El llamado episodio aparentemente letal, también conocido como apnea del lactante, consiste en cuadros en los que el lactante realiza pequeñas pausas respiratorias, de unos cinco a quince segundos, que llaman mucho la atención ya que puede presentar cambio de coloración en el que la piel puede adquirir un tono azulado o pálido, un mal tono muscular y un mal aspecto en general. A veces el niño puede presentar movimientos de extremidades que son percibidos como alarmantes por los padres, que tienen la sensación de que el niño parece que se está muriendo.
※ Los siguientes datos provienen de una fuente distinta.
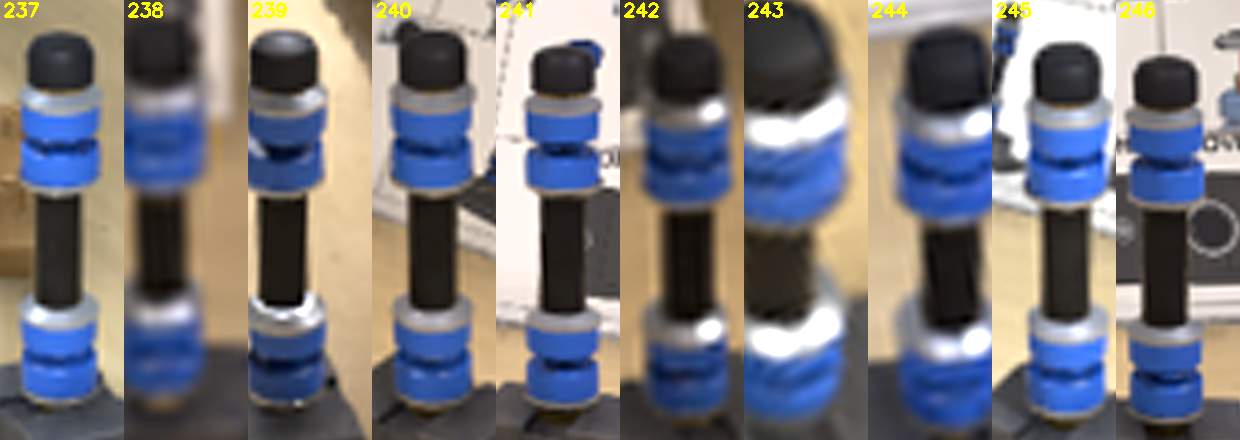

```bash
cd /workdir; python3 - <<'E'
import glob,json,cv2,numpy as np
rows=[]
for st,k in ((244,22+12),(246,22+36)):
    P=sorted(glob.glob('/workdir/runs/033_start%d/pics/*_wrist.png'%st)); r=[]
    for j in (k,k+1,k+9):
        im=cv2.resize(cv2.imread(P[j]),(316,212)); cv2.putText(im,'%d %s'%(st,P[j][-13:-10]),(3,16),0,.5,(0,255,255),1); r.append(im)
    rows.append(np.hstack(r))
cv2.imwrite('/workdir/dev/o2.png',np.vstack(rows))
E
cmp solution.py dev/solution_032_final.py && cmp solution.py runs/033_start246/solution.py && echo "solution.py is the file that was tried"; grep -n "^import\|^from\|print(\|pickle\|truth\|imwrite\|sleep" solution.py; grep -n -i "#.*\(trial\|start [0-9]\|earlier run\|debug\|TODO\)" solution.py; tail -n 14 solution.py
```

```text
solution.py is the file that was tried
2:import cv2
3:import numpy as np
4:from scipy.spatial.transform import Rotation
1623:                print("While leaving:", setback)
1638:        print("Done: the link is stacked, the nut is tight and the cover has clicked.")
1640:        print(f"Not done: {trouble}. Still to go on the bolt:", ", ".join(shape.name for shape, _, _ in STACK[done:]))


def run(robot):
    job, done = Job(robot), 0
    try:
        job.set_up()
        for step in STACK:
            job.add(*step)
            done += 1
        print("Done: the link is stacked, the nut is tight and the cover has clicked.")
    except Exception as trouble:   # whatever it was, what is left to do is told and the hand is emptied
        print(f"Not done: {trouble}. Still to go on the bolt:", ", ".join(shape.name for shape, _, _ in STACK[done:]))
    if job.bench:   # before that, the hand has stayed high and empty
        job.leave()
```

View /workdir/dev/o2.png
Es, por lo tanto, un cuadro bastante llamativo y que puede generar una considerable alarma, bastante justificada, en el entorno familiar. Sin embargo, y a pesar de la sensación de enorme gravedad que producen, estos episodios duran poco y el niño se recupera tras ellos. En todo caso y ante la presencia de uno siempre se debe acudir a un servicio de urgencias.

Estos episodios no suelen ser letales a pesar de su apariencia, pero es cierto que podrían estar relacionados con el Síndrome de muerte súbita del lactante. Los episodios aparentemente letales son más frecuentes que los de muerte súbita, se ven en niños de menor edad y predominan durante el día, mientras que los episodios de muerte súbita suelen ser nocturnos. En este post se explican una serie de aspectos que nos ayudan a conocer mejor los episodios aparentemente letales.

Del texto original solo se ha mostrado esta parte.